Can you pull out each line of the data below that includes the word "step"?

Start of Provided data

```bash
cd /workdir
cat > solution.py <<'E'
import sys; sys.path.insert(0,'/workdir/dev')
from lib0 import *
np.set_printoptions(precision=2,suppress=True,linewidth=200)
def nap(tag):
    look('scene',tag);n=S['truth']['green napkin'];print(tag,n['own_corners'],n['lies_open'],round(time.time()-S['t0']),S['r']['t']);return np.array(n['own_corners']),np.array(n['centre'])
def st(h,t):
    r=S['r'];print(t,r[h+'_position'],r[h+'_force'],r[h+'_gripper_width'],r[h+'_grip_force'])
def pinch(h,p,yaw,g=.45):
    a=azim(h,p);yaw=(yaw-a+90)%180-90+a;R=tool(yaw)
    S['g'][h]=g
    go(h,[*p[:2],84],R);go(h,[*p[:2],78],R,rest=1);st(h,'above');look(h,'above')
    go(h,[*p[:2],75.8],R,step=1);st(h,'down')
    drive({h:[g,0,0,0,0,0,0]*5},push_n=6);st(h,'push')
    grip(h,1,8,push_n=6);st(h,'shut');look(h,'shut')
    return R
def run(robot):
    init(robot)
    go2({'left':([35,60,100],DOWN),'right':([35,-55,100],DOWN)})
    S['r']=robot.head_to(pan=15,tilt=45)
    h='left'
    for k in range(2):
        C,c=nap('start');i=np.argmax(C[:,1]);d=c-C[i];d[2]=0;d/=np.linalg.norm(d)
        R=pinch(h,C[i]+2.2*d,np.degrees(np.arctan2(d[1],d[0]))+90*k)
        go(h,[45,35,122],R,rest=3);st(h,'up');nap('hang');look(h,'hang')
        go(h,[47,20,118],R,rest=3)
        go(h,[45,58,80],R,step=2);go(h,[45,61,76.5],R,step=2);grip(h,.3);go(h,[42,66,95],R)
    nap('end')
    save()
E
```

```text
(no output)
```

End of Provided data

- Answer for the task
    go(h,[*p[:2],75.8],R,step=1);st(h,'down')
        go(h,[45,58,80],R,step=2);go(h,[45,61,76.5],R,step=2);grip(h,.3);go(h,[42,66,95],R)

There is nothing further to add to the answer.